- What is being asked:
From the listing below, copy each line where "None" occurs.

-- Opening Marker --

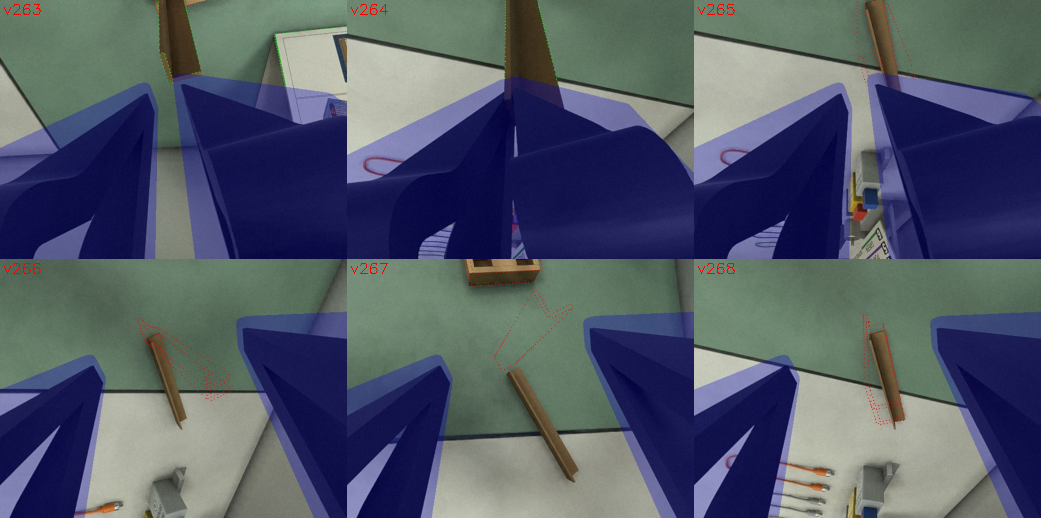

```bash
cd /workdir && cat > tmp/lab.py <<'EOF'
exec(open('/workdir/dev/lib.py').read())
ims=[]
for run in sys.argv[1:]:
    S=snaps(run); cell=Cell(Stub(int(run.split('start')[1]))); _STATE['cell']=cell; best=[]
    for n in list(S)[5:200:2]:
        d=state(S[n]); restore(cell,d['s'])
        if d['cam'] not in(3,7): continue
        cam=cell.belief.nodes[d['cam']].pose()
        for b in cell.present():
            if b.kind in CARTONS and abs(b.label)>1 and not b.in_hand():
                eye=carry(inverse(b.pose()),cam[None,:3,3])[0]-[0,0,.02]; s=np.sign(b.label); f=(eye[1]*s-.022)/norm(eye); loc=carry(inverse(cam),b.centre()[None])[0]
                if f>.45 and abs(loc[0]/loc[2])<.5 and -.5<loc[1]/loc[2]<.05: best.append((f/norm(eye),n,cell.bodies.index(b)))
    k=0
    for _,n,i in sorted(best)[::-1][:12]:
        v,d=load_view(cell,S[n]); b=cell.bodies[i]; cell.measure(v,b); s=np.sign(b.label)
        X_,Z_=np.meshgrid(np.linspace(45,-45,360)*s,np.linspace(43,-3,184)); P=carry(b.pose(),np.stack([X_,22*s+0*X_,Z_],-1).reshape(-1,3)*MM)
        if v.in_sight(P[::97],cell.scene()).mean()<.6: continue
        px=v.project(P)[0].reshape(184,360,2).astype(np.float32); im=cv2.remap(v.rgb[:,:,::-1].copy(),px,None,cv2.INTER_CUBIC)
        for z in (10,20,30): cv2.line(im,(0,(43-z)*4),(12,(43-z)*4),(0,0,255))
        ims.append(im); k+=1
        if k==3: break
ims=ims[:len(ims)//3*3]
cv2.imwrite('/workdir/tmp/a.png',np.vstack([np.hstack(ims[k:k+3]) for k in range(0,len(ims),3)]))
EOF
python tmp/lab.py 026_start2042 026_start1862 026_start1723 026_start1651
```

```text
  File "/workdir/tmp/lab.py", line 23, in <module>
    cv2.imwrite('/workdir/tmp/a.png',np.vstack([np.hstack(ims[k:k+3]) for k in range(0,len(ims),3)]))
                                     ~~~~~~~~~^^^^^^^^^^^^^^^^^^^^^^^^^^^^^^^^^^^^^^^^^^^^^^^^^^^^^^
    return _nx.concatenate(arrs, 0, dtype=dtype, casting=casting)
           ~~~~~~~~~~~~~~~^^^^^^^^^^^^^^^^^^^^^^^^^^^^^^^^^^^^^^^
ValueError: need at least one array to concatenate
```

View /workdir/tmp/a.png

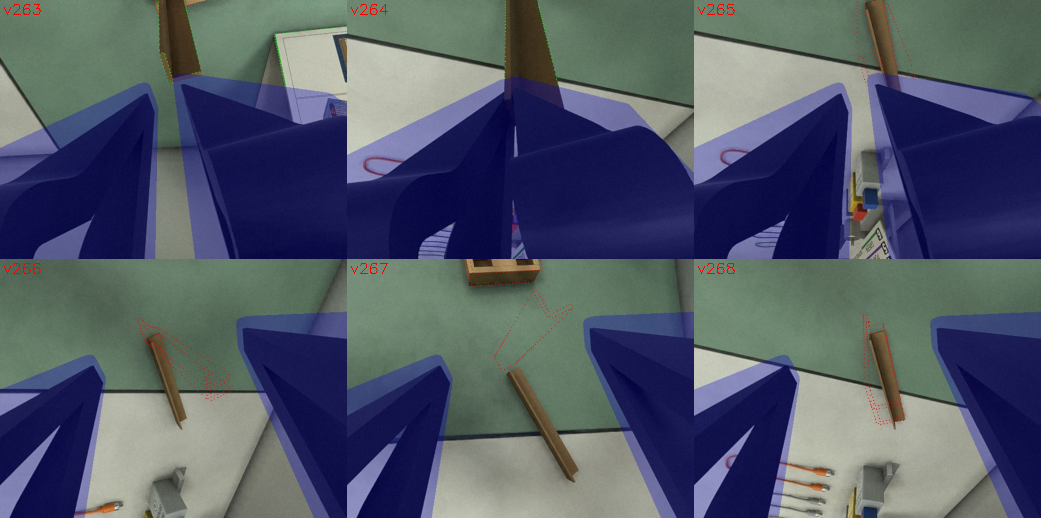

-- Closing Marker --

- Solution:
                eye=carry(inverse(b.pose()),cam[None,:3,3])[0]-[0,0,.02]; s=np.sign(b.label); f=(eye[1]*s-.022)/norm(eye); loc=carry(inverse(cam),b.centre()[None])[0]
        px=v.project(P)[0].reshape(184,360,2).astype(np.float32); im=cv2.remap(v.rgb[:,:,::-1].copy(),px,None,cv2.INTER_CUBIC)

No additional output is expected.